Cloudant is a DBaaS (database-as-a-service). It provides most of CouchDB’s APIs and can be used as Hoodie’s database backend. Signing up for a free account only takes a moment. After sign up, you need to slightly adjust the now deployment command above.

$ now hoodiehq/hoodie-app-tracker -e NODE_ENV=production -e hoodie_inMemory=true -e hoodie_dbUrl=https://username:password@username.cloudant.com/

The hoodie_inMemory environment variable makes sure that Hoodie does not try to write any files like the bundled /hoodie/client.js library. The hoodie_dbUrl environment variable sets the address and credentials to your CouchDB. Replace username and password to whatever you signed up with.

Test and set an alias

When you deploy with now you will receive a random subdomain where you can access your application. It looks something like https://hoodie-app-tracker-randomxyz.now.sh/ and was already copied to your clipboard during the deployment. Open the URL in your browser to give it a try. Once everything is good, you can change the subdomain to your preference by running:

$ now alias set hoodie-app-tracker-randomxyz my-tracker-app

That will make your deployed Hoodie Tracker app accessible at https://my-tracker-app.now.sh. For example, here is the app that I deployed myself: https://hoodie-app-tracker.now.sh/

Docker

We continuously deploy our Hoodie Tracker App using Docker. You can read about our continuous deployment set at hoodie-app-tracker/deployment.md.

Deployment in linux

This guide is for Linux only at this point. I have tried to deploy Hoodie-App-Tracker as an example:

install dependencies

  1. Install CouchDB 1.2.0 or later, 1.4.0 or later recommended for performance.
  2. Install NodeJS LTS version or later. This includes npm.
  3. Install git.

CouchDB

We assume you set up CouchDB with your package manager or manually following the installation procedure.

In order to test if CouchDB is running fine or not, we can simply run the following command which will retrieve the information through curl.

$ curl localhost:5984

If you are already using CouchDB for other things, we recommend starting a second instance of CouchDB that is completely separate from your original one. See below for instructions.

In this guide, we assume that your CouchDB is available at port 5984.

Create a CouchDB admin user called admin with a strong password of your choice by clicking on the Fix this at Apache CouchDB-Futon:Overview link in the lower right corner. Use admin as username and keep your password in mind.
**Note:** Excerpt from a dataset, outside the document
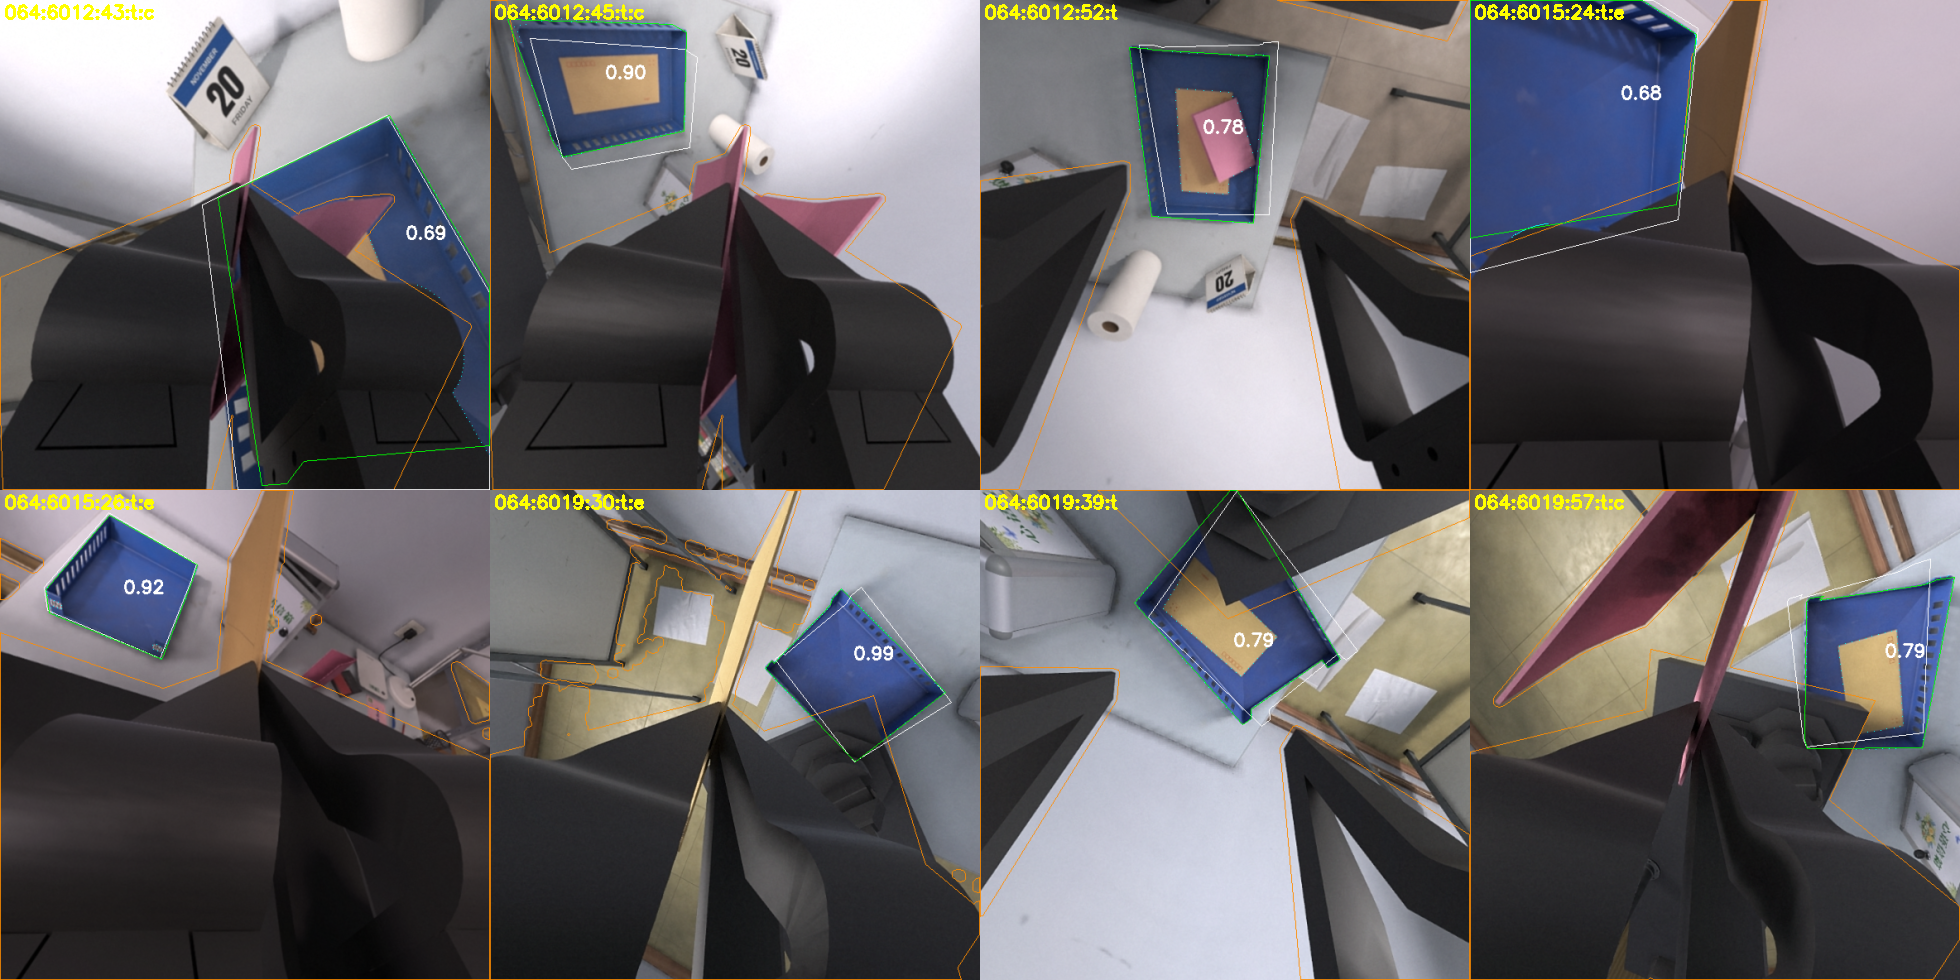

Next we have to change CouchDB’s default configuration on a few points. The easiest thing is to go to and change the following fields (double click a value to enter the editing mode):

couchdb -> delayed_commits: false
couchdb -> max_dbs_open: 1024

System

Add this to /etc/security/limits.conf:

hoodie    soft    nofile    768
hoodie    hard    nofile    1024

Hoodie

Create a new system user:

$ sudo useradd --system \
    -m \
    --home /home/hoodie \
    --shell /bin/bash \
    --no-user-group \
    -c "Hoodie Administrator" hoodie

This will create a new user and its home directory /home/hoodie. But unless you have a password, you can not be a user. To set a password run:

$ sudo passwd hoodie

Give a password of your choice.

cd in to that directory.

To switch to hoodie user, run:

$ sudo su hoodie

As user Hoodie, install your application:

$ git clone <repo url>

make sure package.json has a valid name property.

cd into the directory.Run :

$ cd <repo name>

Now run:

$ npm install

To run Hoodie as the root:

$ sudo su hoodie

To launch Hoodie now, as root :

$ npm start -- --dbUrl=http://admin:yourpassword@localhost:5984/

Replace yourpassword with the password you choose when you created the admin user above.

That’s it. The app should be running by now.